The troops began their day shortly after midnight. We were called to breakfast not

much after 1 in the morning on the boat, and it was regular navy – no chairs, Hawkes

recalled, referring to the cramped standing dining format common on troop

transports. I don’t remember what we ate, but we ate, and there was very little

conversation going on on that breakfast. Damn little.

Following breakfast the troops readied to be loaded into the landing craft. Each man

wore an assault jacket, with large pockets and built-in packs on the back. All of the

clothing had been treated in case of a gas attack. It made the fabric waxy and stiff.

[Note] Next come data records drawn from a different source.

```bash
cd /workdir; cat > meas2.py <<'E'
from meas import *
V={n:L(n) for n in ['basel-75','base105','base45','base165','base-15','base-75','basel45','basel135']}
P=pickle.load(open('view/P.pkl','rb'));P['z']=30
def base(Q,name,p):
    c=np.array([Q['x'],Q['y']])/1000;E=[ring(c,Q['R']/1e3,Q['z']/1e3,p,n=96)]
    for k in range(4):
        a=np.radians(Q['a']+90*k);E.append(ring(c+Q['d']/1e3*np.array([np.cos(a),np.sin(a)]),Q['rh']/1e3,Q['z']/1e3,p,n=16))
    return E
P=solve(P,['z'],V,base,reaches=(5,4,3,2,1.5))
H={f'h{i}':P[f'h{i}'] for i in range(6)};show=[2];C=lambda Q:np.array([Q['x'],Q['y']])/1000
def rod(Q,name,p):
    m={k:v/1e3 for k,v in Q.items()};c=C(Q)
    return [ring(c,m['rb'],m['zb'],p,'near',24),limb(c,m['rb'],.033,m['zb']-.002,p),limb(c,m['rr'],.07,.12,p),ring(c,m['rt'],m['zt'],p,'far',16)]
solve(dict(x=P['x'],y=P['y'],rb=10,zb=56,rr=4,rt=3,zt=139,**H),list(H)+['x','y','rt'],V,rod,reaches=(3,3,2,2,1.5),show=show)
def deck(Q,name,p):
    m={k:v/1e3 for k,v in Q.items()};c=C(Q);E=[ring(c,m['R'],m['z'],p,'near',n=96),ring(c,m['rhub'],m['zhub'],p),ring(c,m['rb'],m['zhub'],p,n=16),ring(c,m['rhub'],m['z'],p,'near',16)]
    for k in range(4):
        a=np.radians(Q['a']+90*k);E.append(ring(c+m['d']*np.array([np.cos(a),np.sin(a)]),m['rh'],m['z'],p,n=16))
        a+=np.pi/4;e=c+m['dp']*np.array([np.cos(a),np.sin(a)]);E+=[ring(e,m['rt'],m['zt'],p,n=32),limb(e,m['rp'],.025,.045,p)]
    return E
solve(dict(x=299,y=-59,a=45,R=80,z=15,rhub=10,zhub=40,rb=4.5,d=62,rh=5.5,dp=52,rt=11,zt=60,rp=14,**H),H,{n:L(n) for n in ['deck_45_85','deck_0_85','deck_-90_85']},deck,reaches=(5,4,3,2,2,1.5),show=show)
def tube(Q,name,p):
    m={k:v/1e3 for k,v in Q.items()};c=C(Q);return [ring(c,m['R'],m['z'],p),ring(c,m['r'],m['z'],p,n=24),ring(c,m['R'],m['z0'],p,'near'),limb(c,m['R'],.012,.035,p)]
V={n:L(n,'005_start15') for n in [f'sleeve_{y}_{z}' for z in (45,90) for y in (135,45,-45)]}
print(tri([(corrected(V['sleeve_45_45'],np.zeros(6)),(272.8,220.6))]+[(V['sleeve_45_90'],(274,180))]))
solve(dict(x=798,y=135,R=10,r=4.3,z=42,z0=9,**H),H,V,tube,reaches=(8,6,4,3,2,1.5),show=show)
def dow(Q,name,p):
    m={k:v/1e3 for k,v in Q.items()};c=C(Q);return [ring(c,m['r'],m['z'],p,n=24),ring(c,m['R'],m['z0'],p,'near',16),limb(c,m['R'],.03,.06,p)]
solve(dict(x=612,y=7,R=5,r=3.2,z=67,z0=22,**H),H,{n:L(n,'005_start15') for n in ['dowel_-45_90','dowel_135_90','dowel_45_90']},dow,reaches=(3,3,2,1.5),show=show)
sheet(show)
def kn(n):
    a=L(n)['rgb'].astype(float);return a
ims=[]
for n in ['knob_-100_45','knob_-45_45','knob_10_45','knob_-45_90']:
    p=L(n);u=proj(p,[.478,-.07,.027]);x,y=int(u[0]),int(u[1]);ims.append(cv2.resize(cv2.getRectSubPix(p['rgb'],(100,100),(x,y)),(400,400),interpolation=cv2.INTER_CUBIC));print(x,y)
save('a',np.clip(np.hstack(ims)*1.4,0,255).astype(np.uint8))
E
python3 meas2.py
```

In addition to personal weapons and special equipment, each man also was outfitted

with a gas mask, a life preserver, 5 grenades, a half-pound block of TNT with

primacord fuse, and 6 one-third rations (3 K-rations and 3 D rations).iv There was

more, as Hawkes recalled: We were told we were on our own for at least one whole

day as far as medical help. Each man had a little package of morphine and extra

bandages so we could take care of our own guys. And we were warned “don’t anybody

get the idea to try some of that morphine where you’re going – you wont be good for

anything.”

They started loading the landing craft before 3:00 a.m. Men were arranged the same

in each landing craft. The 116th assault craft were loaded so that the first to land

would be a section leader and 5 riflemen armed with M-1′s and carrying 96 rounds of

ammunition. Following was a wire-cutting team of 4 men, armed with rifles; 2 carried

large “search-nose” cutters, and 2 a smaller type. Behind these in the craft, loaded so

as to land in proper order were: 2 BAR teams of 2 men each, carrying 900 rounds per

gun; 2 bazooka teams, totaling 4 men, the assistants armed with carbines; a mortar

team of 4 men, with a 60-mm mortar and 15 to 20 rounds; a flame-thrower crew of 2

men; and, finally, 5 demolition men with pole and pack charges of TNT. A medic and

the assistant section leader sat at the stern.v

While seemingly planned to a fine level of minutia, the loading arrangements would

cause problems on shore. To load the boats with the mix of weapons desired,

existing platoons were broken up, and one-time-only “boat teams” were assembled

for each boat. After training with their individual units for over a year, soldiers

often found themselves next to strangers, with unknown officers leading them. And

the boat teams were temporary. Once ashore, original units were expected to reform.

It did have an effect said Hawkes, fowling up the normal communications and

the normal command of guys that you knew.

The entire assault for that morning had been similarly planned with exacting details

– precise points of landing, precise targets to attack, and elaborate coordination

between units. Each unit had dozens of objectives with timetables down to the

minute.

It all went to shit in the first minutes.

Invasion

By 4:30 that morning the landing craft, loaded and launched, had reached their

rendezvous area several miles off the Normandy coast, where they idled in the

choppy seas awaiting the dawn. The naval bombardment began a little before dawn,

and pounded the coastal defenses for nearly an hour, and then changed their

targeting further inland as the assault craft headed for shore.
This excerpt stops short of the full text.